This example would help understand consistent assignment.
Part4 Predicates and Quantifiers
Q1. Suppose that the domain of the propositional function 𝑃(𝑥) consists of -5, -3, -1, 1, 3,
and 5. Express these statements without using quantifiers, instead using only negations,
disjunctions, and conjunctions.
a) ∃𝑥𝑃(𝑥)
b) ∀𝑥𝑃(𝑥)
c) ∀𝑥((𝑥 ≠ 1) → 𝑃(𝑥))
d) ∃𝑥((𝑥 ≥ 0) ∧ 𝑃(𝑥))
e) ∃𝑥(¬𝑃(𝑥)) ∧ ∀𝑥((𝑥 < 0) ∧ 𝑃(𝑥))
Solution:
a) 𝑃(−5) ∨ 𝑃(−3) ∨ 𝑃(−1) ∨ 𝑃(1) ∨ 𝑃(3) ∨ 𝑃(5)
b) 𝑃(−5) ∧ 𝑃(−3) ∧ 𝑃(−1) ∧ 𝑃(1) ∧ 𝑃(3) ∧ 𝑃(5)
c) 𝑃(−5) ∧ 𝑃(−3) ∧ 𝑃(−1) ∧ 𝑃(3) ∧ 𝑃(5)
d) 𝑃(1) ∨ 𝑃(3) ∨ 𝑃(5)
e) (¬𝑃(−5) ∨ ¬𝑃(−3) ∨ ¬𝑃(−1) ∨ ¬𝑃(1) ∨ ¬𝑃(3) ∨ ¬𝑃(5)) ∧ (𝑃(−5) ∧ 𝑃(−3) ∧
𝑃(−1)), and this is equivalent to (¬𝑃(1) ∨ ¬𝑃(3) ∨ ¬𝑃(5)) ∧ (𝑃(−5) ∧ 𝑃(−3) ∧
𝑃(−1)).
This example shows how to understand the domain.
Q2. Show that ∀𝑥𝑃(𝑥) ∨ ∀𝑥𝑄(𝑥) and ∀𝑥(𝑃(𝑥) ∨ 𝑄 (𝑥)) are not logically equivalent.
Solution:
It is enough to find a counterexample.
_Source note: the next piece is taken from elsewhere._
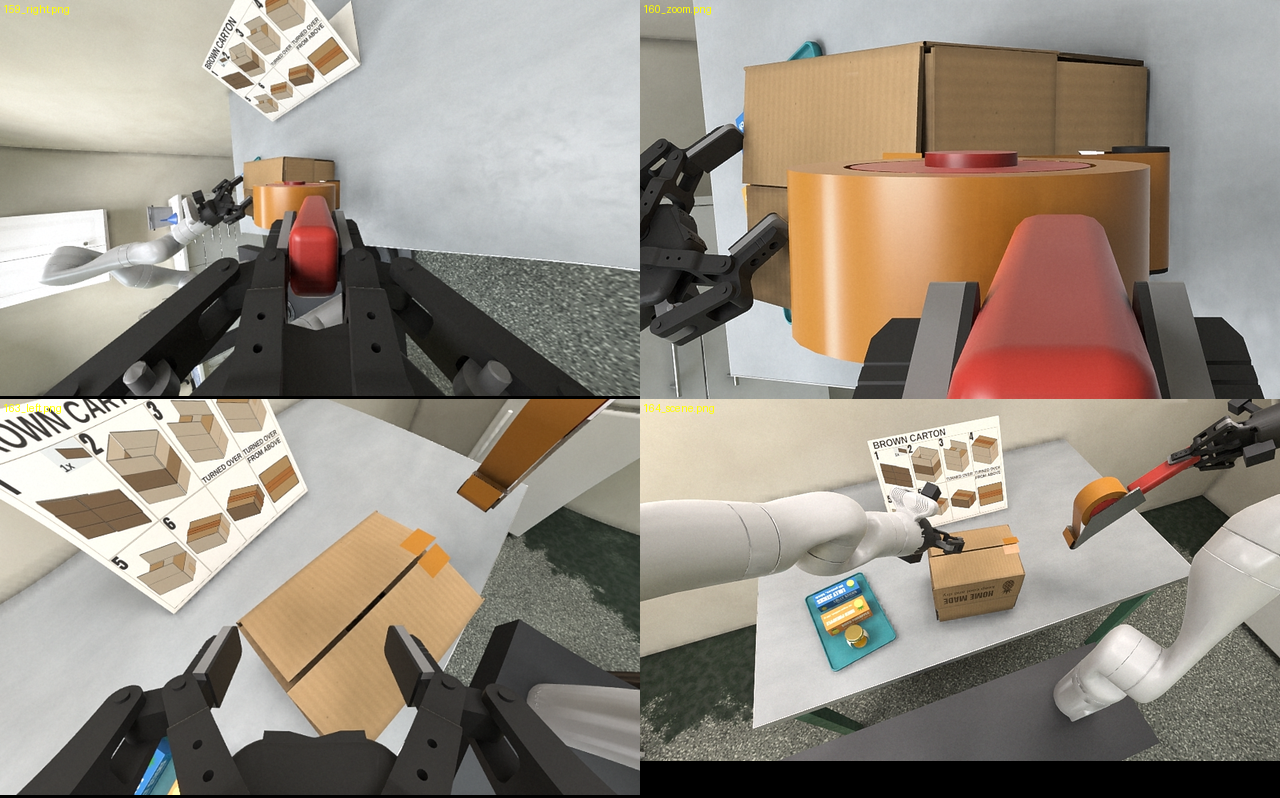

It is intuitively clear that the first proposition is
asserting much more than the second. It is saying that one of the two predicates, 𝑃 or 𝑄,
is universally true; whereas the second proposition is simply saying that for every 𝑥 either
𝑃(𝑥) or 𝑄(𝑥) holds, but which it is may well depend on 𝑥. As a simple counterexample,
let 𝑃(𝑥) be the statement that 𝑥 is odd, and let 𝑄(𝑥) be the statement that 𝑥 is even. Let
the domain of discourse be the positive integers. The second proposition is true, since
every positive integer is either odd or even. But the first proposition is false, since it is
neither the case that all positive integers are odd nor the case that all of them are even.
We need to be careful about which part should we apply the quantifiers.
Q3. Let 𝑄(𝑥, 𝑦) be the statement “𝑥 + 𝑦 = 𝑥 − 𝑦”. If the domain for both variables
consists of all integers, what are the truth values?
a) Q(1,1)
b) ∀𝑦𝑄(1, 𝑦)
c) ∃𝑥𝑄(𝑥, 2)
d) ∀𝑥∃𝑦𝑄(𝑥, 𝑦)
e) ∃𝑦∀𝑥𝑄(𝑥, 𝑦)
f) ∀𝑦∃𝑥𝑄(𝑥, 𝑦)
Solution:
a) False. 1 + 1 ≠ 1 − 1
b) False. E.g. when 𝑦 = 1,1 + 𝑦 ≠ 1 − 𝑦
c) False. 𝑥 + 2 ≠ 𝑥 − 2 has no solution
d) True. When 𝑦 = 0, this is true for each 𝑥.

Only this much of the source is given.